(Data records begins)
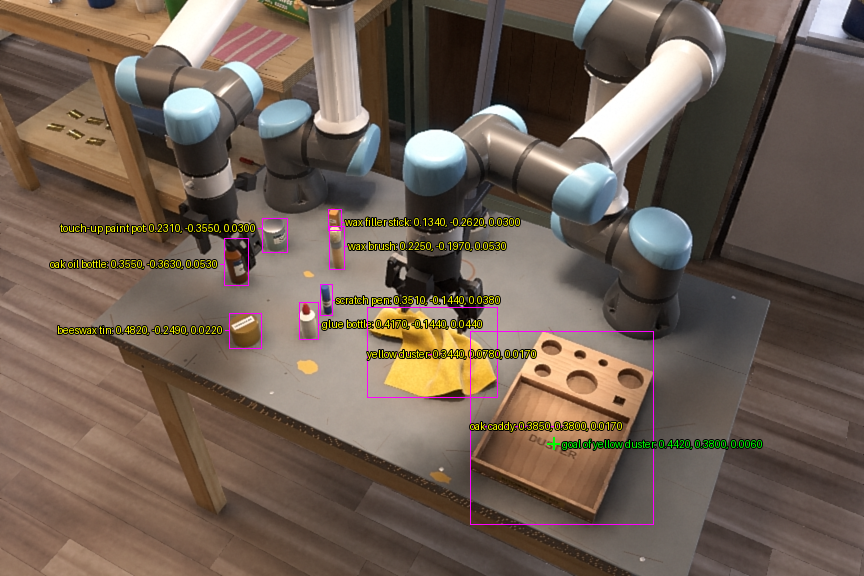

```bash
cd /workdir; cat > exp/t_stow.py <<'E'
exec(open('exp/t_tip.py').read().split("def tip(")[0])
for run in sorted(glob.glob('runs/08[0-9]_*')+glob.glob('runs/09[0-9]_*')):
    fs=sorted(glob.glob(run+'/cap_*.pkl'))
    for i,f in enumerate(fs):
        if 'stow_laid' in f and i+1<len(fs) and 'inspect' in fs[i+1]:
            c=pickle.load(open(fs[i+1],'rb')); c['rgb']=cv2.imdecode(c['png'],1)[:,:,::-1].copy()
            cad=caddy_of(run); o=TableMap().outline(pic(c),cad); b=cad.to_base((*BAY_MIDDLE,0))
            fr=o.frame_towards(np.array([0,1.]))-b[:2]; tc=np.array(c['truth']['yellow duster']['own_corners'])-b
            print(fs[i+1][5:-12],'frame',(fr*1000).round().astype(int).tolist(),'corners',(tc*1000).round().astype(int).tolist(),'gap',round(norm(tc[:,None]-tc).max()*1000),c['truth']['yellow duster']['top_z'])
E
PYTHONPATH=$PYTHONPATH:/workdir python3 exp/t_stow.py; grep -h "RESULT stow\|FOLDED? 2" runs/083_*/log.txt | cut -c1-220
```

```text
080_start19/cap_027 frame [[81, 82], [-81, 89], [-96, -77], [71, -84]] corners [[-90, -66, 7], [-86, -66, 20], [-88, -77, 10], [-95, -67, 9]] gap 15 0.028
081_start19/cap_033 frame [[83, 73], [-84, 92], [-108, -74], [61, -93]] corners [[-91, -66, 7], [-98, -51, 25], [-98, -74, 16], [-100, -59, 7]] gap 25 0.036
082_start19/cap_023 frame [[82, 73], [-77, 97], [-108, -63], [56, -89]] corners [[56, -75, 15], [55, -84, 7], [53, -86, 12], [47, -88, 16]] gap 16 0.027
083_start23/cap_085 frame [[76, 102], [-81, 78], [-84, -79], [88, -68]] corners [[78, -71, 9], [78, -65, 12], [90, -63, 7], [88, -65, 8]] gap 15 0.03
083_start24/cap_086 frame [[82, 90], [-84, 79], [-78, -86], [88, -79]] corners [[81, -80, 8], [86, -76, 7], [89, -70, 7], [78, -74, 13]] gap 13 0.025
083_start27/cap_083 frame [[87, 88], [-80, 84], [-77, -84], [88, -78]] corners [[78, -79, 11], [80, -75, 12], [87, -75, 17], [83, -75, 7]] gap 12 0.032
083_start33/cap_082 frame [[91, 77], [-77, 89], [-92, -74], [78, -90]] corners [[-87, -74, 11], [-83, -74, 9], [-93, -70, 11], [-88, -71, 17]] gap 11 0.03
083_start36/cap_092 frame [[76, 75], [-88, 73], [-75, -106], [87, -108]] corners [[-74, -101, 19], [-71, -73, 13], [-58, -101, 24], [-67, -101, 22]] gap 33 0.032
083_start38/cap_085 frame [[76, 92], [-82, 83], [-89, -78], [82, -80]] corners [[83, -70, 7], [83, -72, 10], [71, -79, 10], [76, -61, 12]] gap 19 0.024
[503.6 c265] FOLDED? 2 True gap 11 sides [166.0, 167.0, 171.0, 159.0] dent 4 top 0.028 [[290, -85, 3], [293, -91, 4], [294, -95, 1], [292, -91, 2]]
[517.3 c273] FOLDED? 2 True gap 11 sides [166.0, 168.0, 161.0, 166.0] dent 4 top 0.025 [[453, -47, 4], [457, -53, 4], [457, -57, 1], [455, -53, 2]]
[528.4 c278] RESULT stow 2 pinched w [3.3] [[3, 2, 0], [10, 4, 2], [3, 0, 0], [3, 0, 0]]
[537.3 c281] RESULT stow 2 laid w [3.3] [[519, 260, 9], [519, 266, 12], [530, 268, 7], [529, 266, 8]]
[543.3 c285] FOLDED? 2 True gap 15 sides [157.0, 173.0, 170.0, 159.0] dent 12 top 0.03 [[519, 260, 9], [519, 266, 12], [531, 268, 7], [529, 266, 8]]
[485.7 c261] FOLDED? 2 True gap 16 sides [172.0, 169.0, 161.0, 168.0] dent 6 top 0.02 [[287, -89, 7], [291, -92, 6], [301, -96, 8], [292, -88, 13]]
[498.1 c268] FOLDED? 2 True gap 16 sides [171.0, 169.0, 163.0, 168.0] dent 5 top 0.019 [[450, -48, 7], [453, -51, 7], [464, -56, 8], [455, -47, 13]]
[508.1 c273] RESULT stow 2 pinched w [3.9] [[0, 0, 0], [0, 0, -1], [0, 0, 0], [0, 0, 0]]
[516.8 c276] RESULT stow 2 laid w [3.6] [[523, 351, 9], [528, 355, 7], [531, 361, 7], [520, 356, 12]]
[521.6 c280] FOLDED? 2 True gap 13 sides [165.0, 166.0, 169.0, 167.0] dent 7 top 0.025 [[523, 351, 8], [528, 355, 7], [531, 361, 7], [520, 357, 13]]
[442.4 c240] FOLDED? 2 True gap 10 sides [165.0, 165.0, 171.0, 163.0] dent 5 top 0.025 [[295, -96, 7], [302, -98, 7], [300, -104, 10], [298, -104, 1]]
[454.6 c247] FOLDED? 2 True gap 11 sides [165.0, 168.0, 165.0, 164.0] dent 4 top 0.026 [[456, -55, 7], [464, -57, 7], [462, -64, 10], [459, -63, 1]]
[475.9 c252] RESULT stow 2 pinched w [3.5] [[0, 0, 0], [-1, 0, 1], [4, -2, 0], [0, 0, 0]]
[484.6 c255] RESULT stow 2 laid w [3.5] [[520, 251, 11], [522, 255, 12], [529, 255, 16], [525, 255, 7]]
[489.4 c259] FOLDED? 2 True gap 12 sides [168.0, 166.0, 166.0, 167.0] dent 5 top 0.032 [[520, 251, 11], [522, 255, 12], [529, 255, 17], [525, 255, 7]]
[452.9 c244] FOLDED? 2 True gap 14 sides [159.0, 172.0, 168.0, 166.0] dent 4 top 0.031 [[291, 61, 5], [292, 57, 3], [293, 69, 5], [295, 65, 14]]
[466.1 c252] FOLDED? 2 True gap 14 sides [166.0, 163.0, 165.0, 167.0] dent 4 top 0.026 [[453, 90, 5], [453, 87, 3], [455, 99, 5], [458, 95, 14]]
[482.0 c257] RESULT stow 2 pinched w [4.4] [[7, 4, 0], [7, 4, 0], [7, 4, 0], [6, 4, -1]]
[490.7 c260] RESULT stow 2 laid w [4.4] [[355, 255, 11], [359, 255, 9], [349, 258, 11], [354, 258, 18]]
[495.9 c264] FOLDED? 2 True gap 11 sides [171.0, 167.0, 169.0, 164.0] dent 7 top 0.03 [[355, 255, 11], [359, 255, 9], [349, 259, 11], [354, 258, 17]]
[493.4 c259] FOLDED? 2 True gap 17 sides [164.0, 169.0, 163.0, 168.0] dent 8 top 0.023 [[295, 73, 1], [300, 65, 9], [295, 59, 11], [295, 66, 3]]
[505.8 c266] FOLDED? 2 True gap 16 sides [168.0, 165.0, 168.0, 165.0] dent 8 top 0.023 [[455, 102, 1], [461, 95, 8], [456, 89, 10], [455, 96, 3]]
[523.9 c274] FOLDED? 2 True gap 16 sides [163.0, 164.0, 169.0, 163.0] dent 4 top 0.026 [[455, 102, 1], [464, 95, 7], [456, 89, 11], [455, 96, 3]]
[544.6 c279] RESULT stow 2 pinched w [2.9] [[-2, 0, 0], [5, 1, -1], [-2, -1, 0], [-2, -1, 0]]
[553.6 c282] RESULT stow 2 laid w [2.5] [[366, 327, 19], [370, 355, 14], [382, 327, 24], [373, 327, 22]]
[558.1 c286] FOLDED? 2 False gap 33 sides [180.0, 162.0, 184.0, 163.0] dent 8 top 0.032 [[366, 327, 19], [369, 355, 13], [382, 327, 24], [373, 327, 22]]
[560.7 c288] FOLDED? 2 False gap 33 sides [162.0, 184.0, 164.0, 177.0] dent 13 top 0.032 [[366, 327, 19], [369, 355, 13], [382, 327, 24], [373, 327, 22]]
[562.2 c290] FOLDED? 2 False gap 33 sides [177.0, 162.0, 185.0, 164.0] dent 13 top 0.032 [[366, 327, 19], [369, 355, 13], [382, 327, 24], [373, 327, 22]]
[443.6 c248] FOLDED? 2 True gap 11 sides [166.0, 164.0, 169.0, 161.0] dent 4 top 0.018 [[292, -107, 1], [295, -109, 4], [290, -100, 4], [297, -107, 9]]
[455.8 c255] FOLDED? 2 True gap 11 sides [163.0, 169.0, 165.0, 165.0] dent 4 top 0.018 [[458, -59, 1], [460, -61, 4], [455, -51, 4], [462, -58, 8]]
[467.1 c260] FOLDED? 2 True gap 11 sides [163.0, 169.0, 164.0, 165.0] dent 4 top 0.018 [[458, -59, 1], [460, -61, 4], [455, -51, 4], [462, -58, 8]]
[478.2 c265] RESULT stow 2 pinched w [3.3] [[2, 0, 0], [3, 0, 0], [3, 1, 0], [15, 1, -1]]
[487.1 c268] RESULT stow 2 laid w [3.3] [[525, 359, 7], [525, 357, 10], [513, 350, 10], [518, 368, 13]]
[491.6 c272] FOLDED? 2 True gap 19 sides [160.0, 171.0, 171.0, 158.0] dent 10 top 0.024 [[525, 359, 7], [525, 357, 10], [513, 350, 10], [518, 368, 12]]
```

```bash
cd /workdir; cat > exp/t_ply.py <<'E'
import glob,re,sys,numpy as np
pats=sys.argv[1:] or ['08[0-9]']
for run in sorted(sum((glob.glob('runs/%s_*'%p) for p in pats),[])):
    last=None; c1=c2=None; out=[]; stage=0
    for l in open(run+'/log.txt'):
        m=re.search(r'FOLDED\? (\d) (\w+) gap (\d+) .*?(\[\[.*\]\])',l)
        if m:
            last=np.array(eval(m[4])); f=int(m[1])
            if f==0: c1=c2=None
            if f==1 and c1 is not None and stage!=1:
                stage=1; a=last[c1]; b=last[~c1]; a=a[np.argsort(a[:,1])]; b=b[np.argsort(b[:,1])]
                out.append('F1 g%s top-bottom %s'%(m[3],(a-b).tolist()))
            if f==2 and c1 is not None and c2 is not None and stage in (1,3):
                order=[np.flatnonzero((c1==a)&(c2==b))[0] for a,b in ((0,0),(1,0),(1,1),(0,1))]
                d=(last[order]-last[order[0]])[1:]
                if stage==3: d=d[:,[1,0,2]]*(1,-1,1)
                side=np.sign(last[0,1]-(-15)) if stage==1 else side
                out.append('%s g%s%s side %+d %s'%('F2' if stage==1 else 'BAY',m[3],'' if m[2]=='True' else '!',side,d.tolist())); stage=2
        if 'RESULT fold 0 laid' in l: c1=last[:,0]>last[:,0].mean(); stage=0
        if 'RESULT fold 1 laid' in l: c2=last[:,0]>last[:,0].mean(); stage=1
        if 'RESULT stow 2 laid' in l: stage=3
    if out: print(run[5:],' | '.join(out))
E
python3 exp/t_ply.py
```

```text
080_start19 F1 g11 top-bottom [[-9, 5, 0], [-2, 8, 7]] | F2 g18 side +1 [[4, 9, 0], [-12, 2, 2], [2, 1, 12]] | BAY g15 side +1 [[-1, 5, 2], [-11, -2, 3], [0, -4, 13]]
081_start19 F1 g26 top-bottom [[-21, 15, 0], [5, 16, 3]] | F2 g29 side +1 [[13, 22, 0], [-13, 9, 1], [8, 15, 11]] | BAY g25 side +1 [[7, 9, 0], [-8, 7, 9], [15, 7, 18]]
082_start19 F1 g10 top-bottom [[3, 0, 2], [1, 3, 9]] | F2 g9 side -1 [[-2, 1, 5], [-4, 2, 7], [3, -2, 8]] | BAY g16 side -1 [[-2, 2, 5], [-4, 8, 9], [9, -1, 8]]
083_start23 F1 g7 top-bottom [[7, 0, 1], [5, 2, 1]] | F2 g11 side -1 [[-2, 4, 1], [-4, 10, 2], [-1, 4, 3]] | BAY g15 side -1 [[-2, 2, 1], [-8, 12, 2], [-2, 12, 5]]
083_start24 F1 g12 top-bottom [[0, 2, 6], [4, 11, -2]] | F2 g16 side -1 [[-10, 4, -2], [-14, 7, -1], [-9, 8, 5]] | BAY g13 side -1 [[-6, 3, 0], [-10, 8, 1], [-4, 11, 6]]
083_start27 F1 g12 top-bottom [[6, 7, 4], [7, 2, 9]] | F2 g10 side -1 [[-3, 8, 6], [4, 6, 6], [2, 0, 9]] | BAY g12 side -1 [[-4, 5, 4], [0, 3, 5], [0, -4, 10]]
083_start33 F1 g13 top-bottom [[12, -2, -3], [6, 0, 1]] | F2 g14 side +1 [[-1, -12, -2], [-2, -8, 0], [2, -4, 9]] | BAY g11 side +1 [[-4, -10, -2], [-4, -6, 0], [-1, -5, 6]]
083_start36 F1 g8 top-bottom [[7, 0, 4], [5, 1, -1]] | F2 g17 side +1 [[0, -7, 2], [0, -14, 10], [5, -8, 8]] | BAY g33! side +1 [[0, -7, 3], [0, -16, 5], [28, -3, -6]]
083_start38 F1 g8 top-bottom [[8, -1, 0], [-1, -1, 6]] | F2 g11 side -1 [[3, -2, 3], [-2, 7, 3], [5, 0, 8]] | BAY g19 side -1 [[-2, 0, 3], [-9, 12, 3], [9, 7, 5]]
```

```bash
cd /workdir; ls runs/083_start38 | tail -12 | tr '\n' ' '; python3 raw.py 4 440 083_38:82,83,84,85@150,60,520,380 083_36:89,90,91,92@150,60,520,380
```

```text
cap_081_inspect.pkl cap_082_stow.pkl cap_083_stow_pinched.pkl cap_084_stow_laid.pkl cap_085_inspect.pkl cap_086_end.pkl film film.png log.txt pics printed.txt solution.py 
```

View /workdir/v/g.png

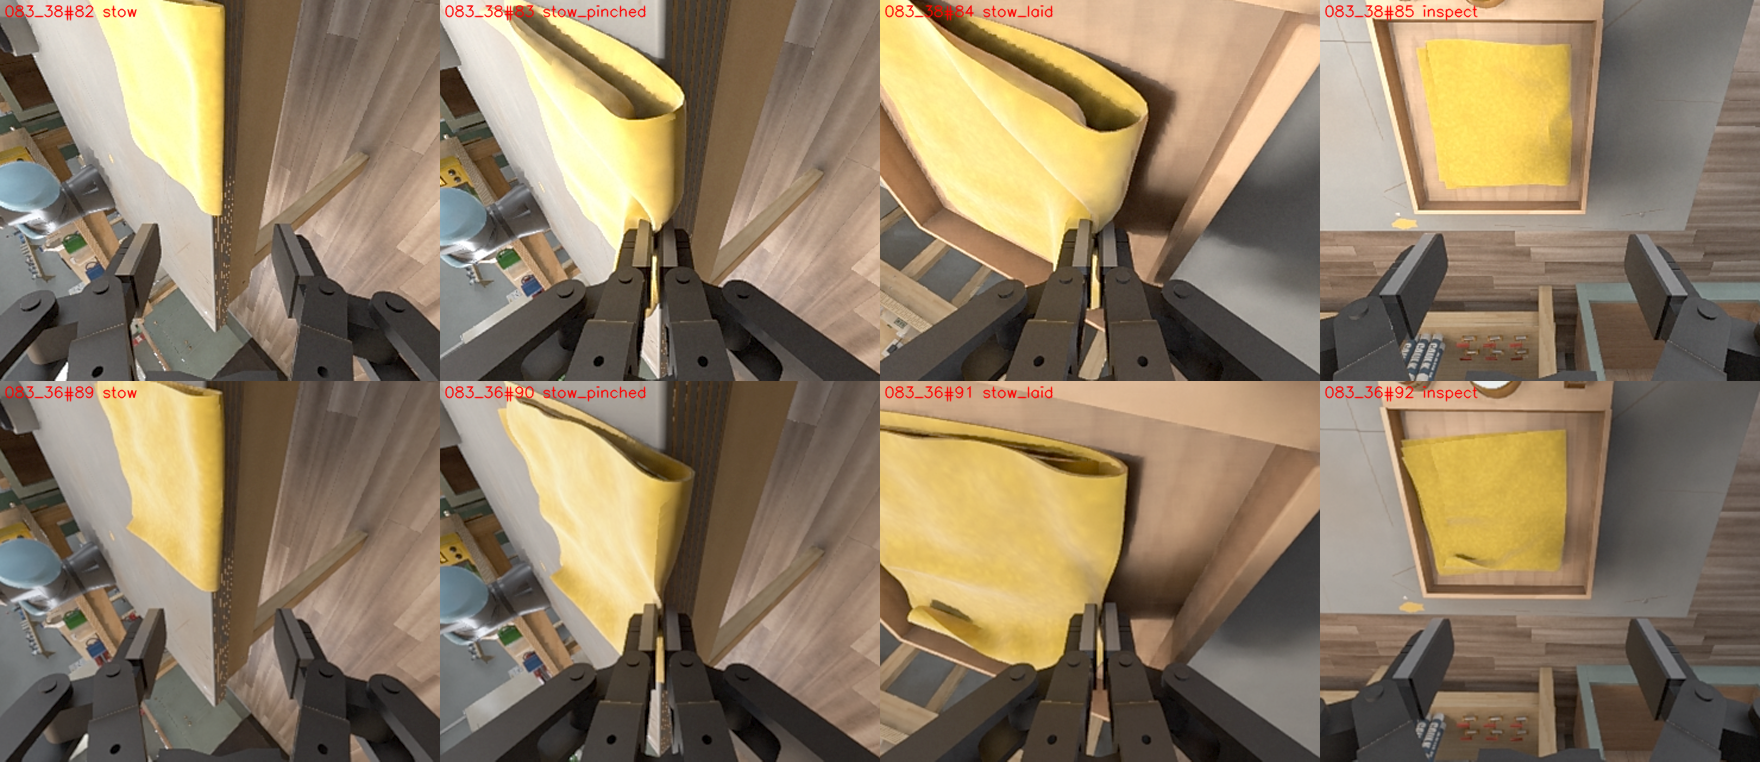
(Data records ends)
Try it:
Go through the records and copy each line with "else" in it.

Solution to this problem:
                side=np.sign(last[0,1]-(-15)) if stage==1 else side
                out.append('%s g%s%s side %+d %s'%('F2' if stage==1 else 'BAY',m[3],'' if m[2]=='True' else '!',side,d.tolist())); stage=2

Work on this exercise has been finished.